As for that old idea of ‘having a knees up and a sing-a-long’ to celebrate the end of lockdown – forget it. In this new, dreary colourless Boris world, customers must not sing, dance, or indulge in group chanting and talk quietly.

Music ‘can not be the main purpose’ of a visit to a pub. On the plus side, food no longer needs to be served with drinks and there’s no longer a curfew. Doesn’t that sound appealing, the chance of two hours sitting in semi darkness eating crisps and swigging warm white wine, whilst whispering through a face mask and swatting off the midges.

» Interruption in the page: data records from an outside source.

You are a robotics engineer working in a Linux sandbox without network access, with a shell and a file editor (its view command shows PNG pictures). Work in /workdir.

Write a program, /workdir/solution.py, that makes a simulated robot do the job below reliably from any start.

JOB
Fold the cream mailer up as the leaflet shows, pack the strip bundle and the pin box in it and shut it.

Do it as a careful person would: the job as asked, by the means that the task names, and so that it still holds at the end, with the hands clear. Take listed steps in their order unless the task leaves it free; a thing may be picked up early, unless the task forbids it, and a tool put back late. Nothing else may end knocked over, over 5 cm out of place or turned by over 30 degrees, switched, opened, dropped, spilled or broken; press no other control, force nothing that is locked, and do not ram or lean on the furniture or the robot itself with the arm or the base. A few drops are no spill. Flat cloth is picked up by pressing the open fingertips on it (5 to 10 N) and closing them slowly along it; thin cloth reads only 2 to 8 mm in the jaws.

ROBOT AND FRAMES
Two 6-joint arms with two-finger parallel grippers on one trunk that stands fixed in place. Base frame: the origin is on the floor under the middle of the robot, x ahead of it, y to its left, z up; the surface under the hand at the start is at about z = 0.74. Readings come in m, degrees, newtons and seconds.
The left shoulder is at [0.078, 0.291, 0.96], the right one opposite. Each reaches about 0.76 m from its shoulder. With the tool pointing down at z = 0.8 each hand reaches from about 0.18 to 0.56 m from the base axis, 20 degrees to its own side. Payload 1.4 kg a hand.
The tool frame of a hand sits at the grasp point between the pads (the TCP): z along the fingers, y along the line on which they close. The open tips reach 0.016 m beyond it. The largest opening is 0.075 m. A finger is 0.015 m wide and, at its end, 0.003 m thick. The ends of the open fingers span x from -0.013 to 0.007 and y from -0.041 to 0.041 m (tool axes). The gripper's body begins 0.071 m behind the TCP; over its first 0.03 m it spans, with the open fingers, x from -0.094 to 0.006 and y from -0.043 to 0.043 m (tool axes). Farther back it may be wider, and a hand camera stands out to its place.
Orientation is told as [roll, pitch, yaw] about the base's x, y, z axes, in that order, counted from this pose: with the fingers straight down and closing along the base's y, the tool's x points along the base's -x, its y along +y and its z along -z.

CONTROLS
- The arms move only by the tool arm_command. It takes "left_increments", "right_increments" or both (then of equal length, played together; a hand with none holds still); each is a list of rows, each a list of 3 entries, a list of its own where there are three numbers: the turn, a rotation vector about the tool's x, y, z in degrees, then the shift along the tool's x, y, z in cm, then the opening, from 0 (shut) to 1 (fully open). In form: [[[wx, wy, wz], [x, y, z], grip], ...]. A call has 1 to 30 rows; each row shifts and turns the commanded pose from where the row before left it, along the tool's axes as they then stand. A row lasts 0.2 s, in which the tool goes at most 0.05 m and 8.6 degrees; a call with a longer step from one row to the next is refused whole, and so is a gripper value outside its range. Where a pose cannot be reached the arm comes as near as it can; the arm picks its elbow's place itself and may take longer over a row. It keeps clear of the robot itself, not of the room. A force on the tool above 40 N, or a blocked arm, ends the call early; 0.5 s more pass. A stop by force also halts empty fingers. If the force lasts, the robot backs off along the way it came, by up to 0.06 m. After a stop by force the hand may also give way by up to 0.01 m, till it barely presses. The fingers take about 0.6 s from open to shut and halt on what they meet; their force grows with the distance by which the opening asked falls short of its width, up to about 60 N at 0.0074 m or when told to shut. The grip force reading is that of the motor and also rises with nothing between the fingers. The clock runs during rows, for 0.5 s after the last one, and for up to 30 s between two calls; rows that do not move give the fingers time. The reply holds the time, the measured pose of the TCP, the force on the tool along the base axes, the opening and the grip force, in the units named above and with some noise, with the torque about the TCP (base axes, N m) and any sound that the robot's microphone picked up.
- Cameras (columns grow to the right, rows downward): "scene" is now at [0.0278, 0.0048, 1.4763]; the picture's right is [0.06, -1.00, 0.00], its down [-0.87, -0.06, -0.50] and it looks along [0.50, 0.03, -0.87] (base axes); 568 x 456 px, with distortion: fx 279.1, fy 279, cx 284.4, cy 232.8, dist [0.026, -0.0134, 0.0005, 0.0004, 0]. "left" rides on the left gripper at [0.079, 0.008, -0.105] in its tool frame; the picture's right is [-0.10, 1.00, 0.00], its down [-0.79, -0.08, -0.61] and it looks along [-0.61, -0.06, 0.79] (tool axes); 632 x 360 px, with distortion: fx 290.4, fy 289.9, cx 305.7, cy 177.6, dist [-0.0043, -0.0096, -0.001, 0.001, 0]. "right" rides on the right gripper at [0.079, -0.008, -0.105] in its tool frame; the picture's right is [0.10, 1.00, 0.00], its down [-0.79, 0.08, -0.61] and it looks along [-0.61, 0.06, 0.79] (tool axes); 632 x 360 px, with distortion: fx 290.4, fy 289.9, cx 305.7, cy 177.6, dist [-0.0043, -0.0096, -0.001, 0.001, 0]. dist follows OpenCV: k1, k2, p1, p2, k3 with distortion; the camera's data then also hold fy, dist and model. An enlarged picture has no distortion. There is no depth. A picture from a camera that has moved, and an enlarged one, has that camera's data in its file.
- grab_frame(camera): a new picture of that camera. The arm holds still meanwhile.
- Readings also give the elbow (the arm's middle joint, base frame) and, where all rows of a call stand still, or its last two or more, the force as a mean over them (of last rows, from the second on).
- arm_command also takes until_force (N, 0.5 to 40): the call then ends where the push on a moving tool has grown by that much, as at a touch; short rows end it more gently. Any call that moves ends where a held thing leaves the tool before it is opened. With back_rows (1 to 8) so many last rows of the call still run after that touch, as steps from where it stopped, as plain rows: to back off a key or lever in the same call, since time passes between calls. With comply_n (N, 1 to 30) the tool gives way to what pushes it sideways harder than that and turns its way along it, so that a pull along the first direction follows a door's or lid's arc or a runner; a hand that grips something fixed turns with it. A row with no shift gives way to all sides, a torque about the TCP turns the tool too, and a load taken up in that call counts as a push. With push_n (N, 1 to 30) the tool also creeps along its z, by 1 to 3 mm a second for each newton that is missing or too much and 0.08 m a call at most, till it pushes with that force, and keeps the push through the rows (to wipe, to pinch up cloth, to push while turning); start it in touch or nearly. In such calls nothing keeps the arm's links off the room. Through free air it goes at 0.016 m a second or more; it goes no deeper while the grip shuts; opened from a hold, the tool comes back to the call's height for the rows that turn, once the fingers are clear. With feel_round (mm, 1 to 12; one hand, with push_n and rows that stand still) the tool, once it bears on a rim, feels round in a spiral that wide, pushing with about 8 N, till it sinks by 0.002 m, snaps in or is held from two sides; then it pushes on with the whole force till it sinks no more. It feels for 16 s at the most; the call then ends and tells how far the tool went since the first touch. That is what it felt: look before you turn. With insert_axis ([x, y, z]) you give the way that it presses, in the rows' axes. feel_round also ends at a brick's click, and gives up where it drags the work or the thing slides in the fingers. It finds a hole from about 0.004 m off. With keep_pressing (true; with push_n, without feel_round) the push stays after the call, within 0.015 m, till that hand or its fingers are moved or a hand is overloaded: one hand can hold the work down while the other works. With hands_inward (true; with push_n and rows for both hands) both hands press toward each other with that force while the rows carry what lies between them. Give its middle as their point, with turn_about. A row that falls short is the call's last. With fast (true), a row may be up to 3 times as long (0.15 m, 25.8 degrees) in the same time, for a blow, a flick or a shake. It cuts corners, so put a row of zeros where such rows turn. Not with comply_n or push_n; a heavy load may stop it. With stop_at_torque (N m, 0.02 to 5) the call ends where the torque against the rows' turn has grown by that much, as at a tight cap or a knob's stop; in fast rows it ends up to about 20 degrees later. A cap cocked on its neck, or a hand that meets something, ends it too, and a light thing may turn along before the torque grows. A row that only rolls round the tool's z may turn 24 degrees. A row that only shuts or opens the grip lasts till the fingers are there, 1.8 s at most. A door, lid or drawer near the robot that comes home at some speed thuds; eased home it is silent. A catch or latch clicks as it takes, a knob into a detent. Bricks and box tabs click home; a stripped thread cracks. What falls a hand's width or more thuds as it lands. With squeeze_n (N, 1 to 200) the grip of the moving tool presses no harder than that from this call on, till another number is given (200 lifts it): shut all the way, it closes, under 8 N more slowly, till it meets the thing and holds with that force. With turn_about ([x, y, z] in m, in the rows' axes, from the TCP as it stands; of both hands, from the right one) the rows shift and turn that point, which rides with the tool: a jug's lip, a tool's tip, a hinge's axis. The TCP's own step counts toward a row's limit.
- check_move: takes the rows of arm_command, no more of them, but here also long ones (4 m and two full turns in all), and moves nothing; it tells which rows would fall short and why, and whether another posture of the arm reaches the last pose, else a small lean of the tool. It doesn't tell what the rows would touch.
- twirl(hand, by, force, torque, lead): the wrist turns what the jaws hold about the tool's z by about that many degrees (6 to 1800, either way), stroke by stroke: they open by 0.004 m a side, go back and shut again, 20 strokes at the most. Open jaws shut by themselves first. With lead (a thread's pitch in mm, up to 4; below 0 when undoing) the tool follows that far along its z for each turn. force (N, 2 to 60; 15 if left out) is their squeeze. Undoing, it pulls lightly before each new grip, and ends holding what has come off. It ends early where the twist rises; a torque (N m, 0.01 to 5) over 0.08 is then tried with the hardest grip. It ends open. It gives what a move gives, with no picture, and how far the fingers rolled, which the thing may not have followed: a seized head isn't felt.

Of course these rules are ridiculous, formulated in Whitehall by civil servants and advisors who have never visited a normal pub and who probably drink in themed cocktail bars in Shoreditch anyway. According to Tim Martin, boss of Wetherspoons, the UK’s biggest pub chain, the government have ‘lost the plot with control freakery’ – and he’s right.

Independent, owner-operated pubs – like hedgehogs, could soon be extinct at the current rate. Five thousand of these small family run businesses in England and Wales have closed since March 2020, almost 2,000 in the last two months alone. 

Two thirds of British pubs can’t open on April 12th because they have no outdoor space. On May 17th, when indoor service returns, people will still have to be seated and socially distance. Pubs can’t survive at half capacity and by only serving cheap beer. These rules favour the big chains like Wetherspoons and so a special part of British culture will be stamped out by the health and safety brigade.

In the meantime, are we that starved of human contact that we’ll settle for lukewarm food in arctic conditions? 

The government has two choices – make a trip to the pub a decent experience, one that accepts the limitations of our weather – or admit that most pubs (in their present format) are like the British High Street and have had their day.